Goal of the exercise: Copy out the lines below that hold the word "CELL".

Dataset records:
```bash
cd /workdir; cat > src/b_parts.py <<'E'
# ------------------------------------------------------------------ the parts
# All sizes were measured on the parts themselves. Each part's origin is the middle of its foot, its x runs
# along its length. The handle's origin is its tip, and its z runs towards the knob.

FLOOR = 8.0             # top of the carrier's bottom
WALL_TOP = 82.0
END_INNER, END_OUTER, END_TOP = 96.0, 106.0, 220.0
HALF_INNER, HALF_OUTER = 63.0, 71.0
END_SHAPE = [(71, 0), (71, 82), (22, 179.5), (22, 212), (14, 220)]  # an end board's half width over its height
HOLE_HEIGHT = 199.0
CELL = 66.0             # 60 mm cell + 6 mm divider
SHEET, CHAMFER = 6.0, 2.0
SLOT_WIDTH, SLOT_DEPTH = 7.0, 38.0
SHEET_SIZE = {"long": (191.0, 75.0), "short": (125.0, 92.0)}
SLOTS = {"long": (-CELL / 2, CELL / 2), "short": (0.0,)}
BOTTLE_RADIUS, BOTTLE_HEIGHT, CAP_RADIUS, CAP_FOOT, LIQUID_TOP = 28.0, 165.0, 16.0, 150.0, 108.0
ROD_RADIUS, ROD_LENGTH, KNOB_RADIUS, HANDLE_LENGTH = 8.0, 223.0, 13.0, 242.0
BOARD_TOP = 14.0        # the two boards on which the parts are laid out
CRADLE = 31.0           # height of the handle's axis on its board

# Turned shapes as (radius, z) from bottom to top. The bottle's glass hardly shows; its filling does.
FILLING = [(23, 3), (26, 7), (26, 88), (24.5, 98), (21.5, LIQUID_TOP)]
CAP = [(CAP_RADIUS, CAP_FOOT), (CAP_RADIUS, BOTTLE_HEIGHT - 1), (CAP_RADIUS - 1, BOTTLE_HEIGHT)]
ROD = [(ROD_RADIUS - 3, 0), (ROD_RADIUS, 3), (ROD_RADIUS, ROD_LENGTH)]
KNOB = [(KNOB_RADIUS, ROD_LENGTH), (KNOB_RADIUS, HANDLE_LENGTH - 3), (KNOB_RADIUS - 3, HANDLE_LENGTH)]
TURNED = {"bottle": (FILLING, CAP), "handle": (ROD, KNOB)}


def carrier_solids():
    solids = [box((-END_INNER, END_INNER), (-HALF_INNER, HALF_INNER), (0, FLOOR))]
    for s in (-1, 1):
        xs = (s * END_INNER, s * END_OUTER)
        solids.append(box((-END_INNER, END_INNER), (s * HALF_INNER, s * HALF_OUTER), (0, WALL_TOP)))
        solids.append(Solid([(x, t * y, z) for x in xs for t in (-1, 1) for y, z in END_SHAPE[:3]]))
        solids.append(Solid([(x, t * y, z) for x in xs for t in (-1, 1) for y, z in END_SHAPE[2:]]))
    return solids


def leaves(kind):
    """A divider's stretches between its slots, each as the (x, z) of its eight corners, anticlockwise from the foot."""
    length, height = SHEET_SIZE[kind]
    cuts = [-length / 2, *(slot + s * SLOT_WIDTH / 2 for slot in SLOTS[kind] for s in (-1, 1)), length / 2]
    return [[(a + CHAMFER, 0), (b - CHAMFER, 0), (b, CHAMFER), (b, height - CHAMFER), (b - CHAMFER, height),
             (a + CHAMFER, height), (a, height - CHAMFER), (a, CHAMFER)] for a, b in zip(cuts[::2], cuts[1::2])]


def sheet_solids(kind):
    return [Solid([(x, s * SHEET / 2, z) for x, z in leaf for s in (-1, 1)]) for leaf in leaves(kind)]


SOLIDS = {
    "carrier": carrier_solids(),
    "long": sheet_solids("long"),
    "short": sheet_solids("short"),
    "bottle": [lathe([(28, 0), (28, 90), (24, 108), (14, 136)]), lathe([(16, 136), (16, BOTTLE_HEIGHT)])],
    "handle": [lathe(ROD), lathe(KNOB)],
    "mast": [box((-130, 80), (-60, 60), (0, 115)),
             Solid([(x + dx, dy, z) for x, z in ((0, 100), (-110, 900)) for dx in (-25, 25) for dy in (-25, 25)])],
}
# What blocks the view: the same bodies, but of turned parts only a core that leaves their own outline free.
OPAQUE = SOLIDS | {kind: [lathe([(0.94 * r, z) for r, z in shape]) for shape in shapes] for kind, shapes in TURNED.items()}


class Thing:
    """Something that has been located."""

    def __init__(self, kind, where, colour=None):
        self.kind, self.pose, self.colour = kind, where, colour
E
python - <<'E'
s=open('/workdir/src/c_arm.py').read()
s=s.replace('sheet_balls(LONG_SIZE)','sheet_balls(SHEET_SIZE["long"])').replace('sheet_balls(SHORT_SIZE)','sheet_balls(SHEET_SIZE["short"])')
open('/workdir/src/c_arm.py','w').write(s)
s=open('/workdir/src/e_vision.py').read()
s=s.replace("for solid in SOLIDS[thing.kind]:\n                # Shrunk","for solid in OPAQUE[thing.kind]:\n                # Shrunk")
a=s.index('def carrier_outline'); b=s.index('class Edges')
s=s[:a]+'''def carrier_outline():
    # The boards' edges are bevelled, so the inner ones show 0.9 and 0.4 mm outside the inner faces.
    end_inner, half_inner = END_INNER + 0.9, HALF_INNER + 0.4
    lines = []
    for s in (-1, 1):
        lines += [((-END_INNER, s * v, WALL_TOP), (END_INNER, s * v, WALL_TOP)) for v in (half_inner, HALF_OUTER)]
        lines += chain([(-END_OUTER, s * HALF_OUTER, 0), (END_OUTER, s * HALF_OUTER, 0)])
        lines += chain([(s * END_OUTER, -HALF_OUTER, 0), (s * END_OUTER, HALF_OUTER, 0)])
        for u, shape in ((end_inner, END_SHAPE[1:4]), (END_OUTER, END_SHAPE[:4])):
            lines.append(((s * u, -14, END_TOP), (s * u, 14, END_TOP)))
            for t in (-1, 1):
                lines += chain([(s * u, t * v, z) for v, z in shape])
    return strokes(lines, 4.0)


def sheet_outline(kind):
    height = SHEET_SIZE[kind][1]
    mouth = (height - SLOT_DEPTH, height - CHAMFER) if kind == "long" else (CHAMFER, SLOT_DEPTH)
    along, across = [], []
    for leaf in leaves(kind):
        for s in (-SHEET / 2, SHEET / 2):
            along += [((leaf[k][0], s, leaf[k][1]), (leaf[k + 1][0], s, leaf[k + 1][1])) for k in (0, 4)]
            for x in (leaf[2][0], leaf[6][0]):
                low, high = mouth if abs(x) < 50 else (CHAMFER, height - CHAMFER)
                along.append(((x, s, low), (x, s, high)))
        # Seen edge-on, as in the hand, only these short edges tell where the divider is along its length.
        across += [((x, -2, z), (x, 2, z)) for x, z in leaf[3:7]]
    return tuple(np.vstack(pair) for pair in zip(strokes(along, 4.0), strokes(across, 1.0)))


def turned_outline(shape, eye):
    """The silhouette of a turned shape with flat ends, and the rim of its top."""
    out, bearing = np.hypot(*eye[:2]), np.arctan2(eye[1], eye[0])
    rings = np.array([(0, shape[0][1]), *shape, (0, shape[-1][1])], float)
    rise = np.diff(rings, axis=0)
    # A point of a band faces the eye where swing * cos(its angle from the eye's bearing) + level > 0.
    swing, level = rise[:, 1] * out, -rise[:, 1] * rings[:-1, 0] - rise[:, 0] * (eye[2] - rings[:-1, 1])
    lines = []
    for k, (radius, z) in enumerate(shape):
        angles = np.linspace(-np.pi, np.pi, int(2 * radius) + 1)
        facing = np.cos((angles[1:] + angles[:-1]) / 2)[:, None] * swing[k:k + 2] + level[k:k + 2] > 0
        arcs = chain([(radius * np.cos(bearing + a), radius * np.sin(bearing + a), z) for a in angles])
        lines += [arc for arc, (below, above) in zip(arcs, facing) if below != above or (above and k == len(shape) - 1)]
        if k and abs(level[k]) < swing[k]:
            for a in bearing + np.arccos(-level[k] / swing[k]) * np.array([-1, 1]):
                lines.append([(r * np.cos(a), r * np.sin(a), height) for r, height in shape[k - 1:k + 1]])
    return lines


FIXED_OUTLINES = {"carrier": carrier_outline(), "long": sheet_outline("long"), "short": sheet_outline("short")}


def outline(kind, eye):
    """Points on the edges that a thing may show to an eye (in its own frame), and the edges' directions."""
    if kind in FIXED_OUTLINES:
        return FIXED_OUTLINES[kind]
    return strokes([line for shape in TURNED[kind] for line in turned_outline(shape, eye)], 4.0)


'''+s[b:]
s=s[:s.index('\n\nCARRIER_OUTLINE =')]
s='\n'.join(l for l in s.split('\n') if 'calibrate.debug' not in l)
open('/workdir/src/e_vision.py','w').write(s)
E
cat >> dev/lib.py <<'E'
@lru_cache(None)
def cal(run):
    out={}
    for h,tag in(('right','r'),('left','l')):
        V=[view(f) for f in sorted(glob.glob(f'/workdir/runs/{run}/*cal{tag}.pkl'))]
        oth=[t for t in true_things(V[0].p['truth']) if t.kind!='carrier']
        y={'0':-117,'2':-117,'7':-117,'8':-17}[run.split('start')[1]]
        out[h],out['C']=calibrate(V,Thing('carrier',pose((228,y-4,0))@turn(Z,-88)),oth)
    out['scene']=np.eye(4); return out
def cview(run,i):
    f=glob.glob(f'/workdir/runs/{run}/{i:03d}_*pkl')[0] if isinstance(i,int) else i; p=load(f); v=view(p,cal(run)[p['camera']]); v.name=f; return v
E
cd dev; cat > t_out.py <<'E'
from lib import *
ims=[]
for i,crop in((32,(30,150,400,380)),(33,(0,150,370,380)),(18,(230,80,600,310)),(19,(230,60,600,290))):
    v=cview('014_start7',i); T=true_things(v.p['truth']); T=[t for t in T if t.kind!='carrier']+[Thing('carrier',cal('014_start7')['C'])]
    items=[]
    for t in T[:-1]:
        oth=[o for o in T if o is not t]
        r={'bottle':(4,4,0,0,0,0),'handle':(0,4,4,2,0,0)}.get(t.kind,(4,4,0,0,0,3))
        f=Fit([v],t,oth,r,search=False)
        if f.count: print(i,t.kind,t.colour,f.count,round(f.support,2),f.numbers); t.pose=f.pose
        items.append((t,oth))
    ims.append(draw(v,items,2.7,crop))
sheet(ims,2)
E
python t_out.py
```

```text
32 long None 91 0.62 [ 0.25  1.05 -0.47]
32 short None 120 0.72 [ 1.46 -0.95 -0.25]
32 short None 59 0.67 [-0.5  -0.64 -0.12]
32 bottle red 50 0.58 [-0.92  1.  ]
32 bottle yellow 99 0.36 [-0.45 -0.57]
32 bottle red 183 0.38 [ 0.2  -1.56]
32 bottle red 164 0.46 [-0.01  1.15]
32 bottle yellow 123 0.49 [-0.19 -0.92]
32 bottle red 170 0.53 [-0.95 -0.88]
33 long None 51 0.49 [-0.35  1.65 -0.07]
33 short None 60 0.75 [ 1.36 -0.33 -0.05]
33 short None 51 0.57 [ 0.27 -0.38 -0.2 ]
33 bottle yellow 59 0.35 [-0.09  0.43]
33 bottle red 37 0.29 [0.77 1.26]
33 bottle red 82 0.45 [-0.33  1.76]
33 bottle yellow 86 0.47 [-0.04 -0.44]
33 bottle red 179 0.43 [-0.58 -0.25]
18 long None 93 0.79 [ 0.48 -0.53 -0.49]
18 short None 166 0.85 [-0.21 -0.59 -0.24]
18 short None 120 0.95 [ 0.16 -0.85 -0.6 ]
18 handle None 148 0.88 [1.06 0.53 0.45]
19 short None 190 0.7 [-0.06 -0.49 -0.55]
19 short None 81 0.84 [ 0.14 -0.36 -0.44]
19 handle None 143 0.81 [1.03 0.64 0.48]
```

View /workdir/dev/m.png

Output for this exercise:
CELL = 66.0             # 60 mm cell + 6 mm divider
SLOTS = {"long": (-CELL / 2, CELL / 2), "short": (0.0,)}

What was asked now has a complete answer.